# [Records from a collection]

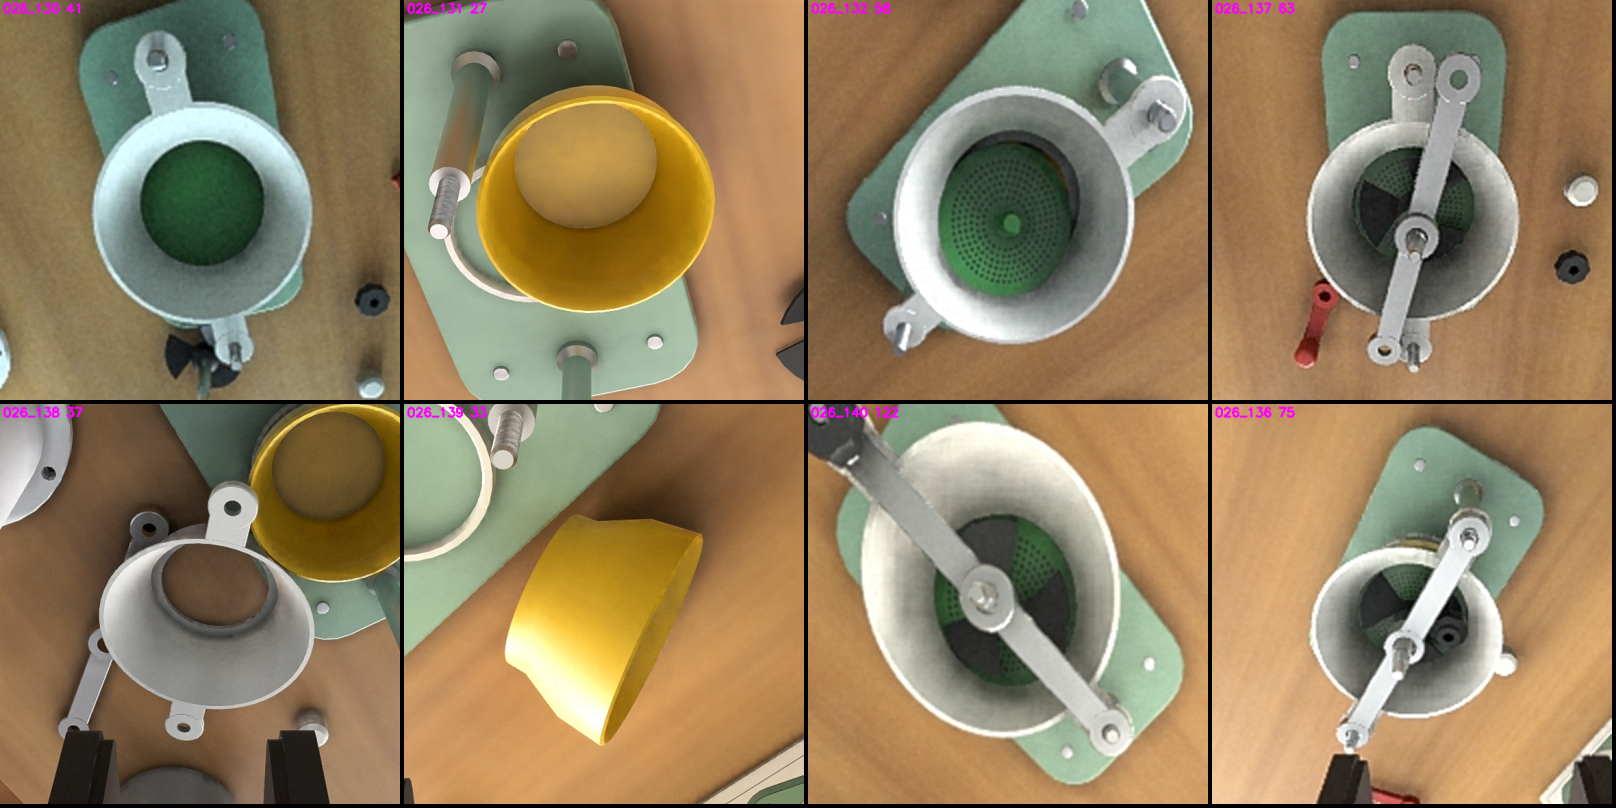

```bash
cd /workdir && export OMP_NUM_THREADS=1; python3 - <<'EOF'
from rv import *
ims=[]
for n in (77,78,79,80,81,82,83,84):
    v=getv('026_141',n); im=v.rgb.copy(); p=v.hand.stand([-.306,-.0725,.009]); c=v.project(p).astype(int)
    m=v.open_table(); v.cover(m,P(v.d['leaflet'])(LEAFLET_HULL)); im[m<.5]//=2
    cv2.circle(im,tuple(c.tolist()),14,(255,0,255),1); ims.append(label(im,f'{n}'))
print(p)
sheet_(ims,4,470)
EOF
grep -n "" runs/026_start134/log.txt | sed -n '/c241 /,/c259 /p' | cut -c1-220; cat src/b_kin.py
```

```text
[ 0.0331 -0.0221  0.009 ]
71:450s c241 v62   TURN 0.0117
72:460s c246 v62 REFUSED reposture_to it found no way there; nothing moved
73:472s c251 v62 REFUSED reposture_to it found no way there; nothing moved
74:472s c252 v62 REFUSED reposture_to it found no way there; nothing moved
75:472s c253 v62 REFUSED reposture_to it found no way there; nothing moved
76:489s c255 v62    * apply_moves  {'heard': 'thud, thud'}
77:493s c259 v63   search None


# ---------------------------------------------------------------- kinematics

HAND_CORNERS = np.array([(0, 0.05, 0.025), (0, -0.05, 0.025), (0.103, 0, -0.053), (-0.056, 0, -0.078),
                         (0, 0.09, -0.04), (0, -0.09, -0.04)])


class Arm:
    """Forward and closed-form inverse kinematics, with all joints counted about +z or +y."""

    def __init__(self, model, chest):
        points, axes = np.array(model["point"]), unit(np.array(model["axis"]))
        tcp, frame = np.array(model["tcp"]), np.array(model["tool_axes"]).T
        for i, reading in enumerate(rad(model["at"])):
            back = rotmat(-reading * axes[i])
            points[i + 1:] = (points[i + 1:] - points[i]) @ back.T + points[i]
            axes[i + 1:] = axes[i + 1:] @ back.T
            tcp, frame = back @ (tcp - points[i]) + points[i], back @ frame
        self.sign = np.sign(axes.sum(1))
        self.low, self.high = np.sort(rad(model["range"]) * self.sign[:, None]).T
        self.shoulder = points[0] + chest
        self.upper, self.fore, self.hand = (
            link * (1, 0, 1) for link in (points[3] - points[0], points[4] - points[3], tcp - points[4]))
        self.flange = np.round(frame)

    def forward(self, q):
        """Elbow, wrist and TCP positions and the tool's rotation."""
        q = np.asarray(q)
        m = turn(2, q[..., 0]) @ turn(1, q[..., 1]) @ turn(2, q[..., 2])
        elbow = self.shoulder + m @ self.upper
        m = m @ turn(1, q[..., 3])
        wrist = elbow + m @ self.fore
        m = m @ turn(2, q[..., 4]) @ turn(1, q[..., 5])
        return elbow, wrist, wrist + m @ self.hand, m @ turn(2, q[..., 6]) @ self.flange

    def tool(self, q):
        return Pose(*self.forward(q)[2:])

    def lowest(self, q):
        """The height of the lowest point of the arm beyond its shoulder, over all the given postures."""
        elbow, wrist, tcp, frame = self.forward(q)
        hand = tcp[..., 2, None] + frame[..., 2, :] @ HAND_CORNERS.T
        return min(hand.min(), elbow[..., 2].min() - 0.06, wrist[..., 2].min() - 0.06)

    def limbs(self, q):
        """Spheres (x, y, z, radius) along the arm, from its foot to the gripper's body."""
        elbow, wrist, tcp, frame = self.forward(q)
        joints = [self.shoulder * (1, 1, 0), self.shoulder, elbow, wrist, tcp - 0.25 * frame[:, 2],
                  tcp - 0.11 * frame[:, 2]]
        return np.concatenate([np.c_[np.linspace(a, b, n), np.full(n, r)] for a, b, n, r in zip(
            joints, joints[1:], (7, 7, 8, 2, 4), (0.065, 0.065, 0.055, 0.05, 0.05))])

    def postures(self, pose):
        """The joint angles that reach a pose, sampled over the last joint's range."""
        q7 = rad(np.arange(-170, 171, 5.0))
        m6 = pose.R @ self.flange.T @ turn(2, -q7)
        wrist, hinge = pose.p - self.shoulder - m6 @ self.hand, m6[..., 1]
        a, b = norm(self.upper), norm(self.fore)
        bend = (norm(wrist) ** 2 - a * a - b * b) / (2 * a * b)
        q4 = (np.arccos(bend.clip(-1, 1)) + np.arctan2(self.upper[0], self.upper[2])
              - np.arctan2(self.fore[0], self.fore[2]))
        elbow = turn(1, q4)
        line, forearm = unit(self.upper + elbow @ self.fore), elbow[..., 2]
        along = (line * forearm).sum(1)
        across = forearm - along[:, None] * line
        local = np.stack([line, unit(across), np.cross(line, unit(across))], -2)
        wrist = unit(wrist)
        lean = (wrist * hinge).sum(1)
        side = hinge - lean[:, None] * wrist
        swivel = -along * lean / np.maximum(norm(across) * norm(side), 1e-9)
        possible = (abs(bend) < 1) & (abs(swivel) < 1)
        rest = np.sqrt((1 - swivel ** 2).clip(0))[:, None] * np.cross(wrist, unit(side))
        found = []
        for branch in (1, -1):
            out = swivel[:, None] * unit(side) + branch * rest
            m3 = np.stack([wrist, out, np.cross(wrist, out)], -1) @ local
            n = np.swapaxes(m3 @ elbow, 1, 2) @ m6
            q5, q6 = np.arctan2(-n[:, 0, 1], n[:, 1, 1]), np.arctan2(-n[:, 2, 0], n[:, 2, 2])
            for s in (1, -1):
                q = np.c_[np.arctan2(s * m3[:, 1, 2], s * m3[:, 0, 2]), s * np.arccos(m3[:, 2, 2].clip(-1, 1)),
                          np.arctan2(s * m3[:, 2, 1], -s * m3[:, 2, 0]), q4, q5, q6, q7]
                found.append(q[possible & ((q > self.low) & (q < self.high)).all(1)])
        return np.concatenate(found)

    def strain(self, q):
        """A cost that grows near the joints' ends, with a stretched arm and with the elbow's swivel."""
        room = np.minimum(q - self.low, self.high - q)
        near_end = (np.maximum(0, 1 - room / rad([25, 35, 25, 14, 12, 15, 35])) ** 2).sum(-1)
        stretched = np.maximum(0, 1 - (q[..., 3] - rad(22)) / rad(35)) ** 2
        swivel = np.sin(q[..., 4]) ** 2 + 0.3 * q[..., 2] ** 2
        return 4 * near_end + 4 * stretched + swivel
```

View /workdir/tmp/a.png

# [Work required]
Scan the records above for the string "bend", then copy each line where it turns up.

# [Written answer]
        bend = (norm(wrist) ** 2 - a * a - b * b) / (2 * a * b)
        q4 = (np.arccos(bend.clip(-1, 1)) + np.arctan2(self.upper[0], self.upper[2])
        possible = (abs(bend) < 1) & (abs(swivel) < 1)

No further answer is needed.